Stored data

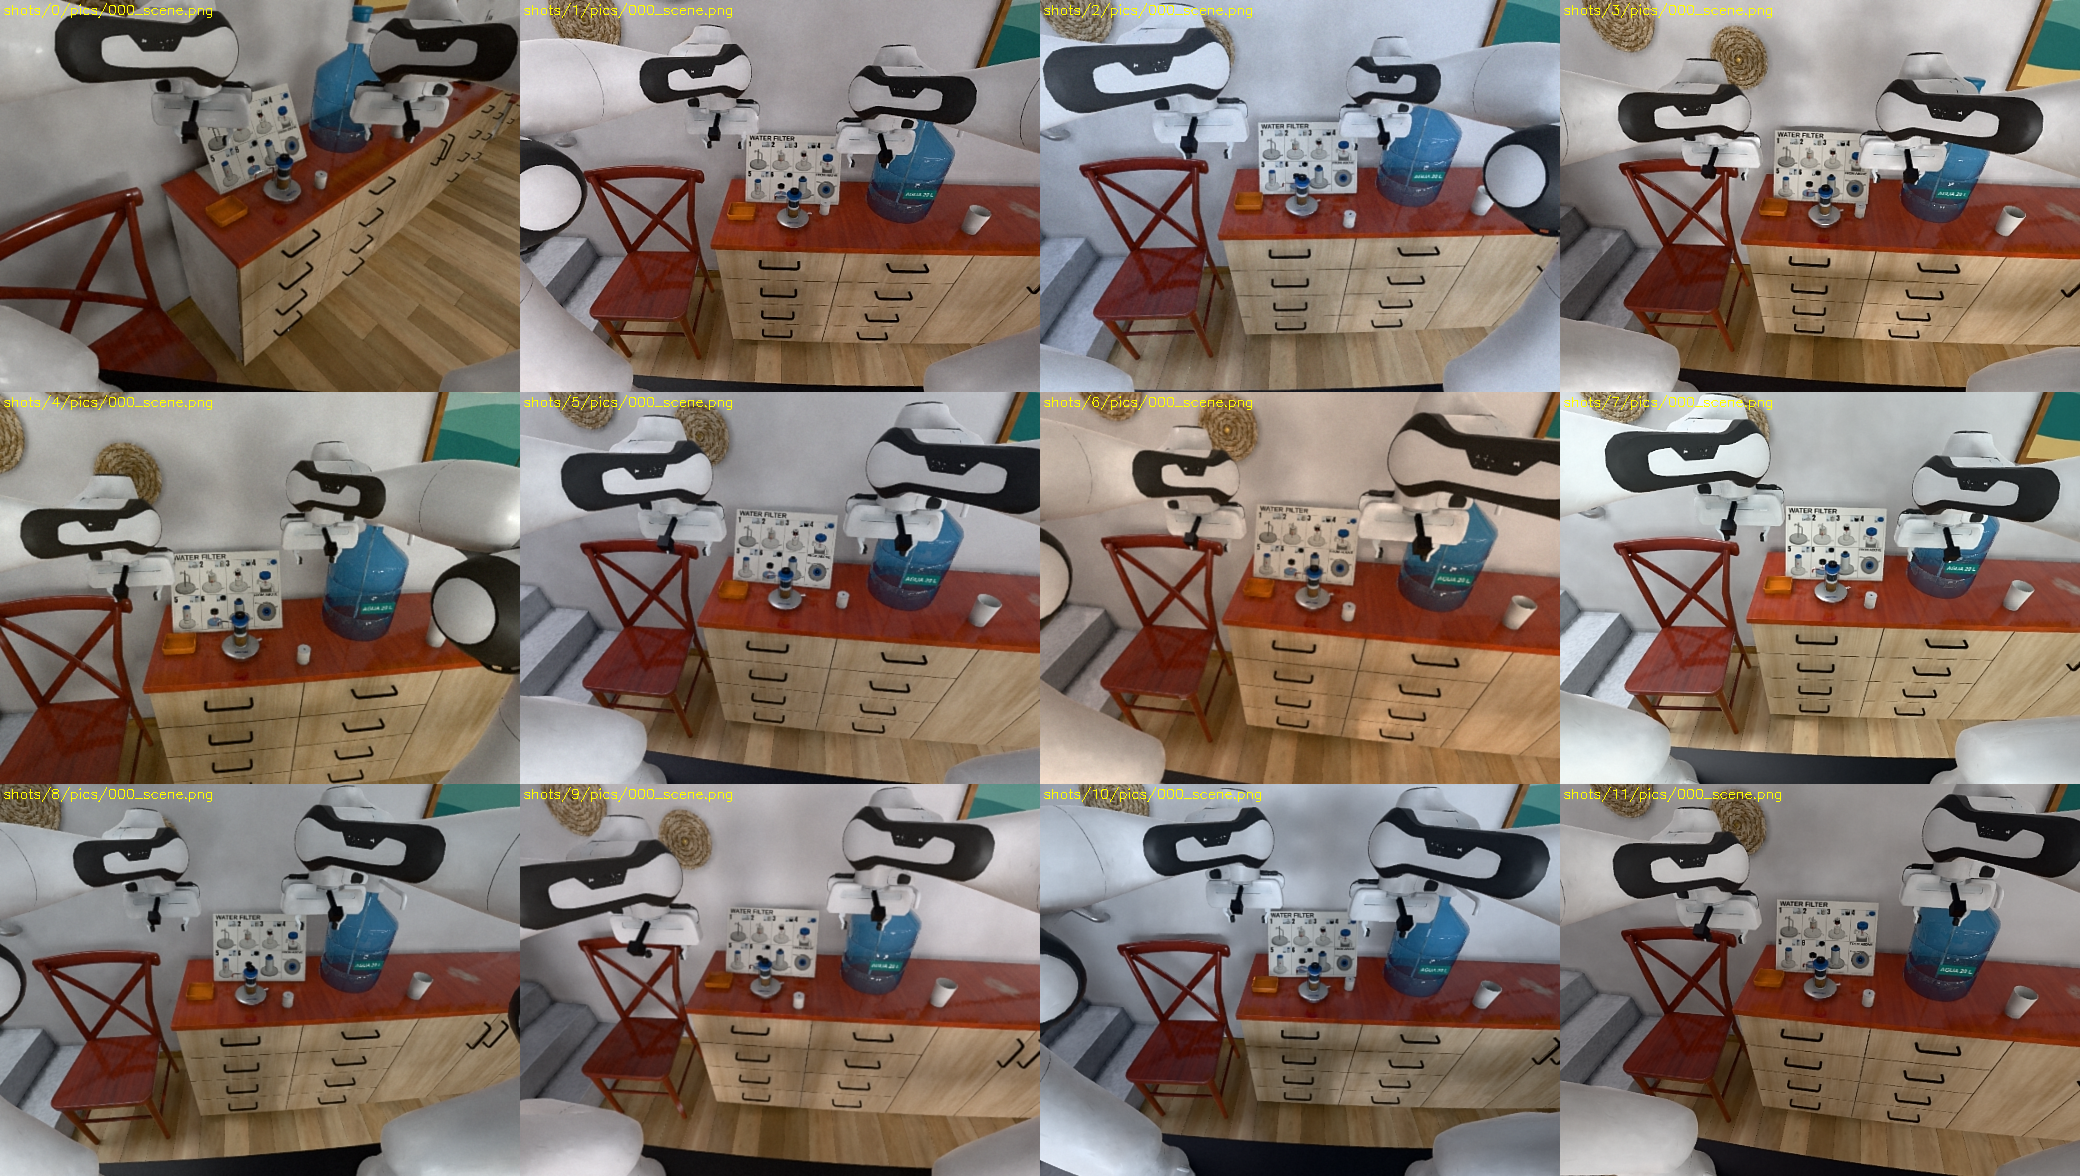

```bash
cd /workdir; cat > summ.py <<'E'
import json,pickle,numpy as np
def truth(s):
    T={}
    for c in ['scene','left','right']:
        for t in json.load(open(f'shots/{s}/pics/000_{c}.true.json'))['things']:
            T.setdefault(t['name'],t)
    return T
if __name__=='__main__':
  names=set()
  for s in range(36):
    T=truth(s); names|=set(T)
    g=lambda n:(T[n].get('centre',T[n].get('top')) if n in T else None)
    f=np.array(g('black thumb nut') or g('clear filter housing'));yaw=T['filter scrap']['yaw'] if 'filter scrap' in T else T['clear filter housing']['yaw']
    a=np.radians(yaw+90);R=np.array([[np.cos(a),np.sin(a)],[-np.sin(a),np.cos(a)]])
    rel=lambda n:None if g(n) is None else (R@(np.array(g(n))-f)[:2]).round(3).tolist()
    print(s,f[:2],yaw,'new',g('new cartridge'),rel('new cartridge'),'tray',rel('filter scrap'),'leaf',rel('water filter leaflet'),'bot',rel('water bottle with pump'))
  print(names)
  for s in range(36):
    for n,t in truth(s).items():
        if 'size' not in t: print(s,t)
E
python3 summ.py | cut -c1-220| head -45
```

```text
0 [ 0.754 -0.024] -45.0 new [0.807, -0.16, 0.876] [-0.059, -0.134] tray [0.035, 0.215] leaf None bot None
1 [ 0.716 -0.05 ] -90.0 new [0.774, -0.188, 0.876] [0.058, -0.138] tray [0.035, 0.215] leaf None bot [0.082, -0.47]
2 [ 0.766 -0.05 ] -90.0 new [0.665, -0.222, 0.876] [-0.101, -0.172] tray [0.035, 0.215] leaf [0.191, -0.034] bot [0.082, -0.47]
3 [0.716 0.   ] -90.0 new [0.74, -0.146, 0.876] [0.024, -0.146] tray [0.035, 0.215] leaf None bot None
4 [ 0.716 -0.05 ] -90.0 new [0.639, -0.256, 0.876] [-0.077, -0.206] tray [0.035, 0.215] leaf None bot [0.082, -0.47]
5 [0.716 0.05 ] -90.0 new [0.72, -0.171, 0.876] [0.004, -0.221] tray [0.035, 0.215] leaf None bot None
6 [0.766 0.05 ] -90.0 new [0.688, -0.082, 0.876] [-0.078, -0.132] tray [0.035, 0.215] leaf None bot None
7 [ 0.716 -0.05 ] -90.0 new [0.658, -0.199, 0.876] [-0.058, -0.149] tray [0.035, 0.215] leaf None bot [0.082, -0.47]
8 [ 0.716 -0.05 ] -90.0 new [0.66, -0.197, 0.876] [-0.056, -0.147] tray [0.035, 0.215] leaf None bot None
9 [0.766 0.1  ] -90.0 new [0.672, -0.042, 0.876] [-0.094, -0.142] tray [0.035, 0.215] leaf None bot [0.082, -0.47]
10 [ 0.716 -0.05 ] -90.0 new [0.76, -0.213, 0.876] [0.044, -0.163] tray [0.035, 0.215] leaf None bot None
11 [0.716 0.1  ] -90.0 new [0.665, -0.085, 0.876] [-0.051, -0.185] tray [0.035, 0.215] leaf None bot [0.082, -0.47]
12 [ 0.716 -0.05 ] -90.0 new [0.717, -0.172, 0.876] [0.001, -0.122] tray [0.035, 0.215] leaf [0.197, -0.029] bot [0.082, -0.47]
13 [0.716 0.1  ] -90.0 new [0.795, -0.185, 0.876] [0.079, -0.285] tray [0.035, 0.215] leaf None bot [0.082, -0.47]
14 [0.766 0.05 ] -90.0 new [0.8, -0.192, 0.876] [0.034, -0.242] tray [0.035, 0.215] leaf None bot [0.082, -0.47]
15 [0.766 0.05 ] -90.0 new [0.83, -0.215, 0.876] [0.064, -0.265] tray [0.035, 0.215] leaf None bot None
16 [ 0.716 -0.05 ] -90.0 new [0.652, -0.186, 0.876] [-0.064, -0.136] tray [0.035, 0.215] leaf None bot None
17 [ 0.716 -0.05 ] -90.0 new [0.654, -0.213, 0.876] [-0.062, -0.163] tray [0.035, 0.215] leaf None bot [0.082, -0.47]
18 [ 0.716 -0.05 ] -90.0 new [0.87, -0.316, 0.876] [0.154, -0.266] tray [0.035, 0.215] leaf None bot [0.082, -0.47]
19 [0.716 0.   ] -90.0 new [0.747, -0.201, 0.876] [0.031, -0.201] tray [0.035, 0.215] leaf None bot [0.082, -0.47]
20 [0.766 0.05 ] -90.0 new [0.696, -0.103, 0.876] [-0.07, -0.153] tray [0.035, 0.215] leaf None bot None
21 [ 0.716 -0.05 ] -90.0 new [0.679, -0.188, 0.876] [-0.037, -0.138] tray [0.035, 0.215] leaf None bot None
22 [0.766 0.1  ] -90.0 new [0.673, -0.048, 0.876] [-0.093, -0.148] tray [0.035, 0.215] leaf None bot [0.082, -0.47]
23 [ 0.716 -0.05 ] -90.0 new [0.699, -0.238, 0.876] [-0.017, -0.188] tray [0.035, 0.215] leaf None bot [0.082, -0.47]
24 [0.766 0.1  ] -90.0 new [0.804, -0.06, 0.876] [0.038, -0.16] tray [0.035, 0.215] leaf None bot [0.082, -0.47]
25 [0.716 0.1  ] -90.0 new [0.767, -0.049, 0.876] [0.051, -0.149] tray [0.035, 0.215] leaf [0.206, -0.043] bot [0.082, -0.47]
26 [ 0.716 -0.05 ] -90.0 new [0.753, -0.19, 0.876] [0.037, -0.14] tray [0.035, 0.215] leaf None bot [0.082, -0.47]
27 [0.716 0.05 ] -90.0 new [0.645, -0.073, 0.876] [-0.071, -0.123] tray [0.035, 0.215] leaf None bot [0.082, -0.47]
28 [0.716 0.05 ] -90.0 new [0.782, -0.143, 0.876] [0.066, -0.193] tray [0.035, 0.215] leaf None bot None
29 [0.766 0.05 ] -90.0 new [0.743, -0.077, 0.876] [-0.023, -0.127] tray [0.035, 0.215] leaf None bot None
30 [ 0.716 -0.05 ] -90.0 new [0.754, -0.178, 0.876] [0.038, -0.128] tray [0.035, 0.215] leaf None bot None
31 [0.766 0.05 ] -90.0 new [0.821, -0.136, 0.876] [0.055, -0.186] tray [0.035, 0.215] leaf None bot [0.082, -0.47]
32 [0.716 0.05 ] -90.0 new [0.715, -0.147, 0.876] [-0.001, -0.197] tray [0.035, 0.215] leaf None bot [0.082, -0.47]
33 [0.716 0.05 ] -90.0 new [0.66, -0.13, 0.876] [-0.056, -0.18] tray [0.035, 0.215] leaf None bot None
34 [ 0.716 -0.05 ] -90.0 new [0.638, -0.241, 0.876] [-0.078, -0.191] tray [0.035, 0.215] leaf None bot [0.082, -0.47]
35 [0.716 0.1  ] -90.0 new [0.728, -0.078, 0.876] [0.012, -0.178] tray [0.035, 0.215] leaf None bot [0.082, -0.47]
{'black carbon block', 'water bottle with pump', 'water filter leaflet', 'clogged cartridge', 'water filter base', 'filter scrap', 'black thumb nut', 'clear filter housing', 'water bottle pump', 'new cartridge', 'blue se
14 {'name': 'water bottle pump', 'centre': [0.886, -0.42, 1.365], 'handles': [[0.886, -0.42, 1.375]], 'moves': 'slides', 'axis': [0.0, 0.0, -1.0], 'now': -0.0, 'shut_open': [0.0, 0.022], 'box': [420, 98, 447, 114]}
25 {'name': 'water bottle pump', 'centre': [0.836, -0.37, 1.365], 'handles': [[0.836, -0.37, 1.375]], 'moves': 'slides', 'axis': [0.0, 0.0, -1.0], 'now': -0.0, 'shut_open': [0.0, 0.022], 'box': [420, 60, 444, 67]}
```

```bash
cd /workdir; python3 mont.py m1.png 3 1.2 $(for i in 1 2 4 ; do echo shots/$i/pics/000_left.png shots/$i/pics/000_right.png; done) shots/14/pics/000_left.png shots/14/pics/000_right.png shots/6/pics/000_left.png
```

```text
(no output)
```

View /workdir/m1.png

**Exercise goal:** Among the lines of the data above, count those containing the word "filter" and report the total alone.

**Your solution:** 3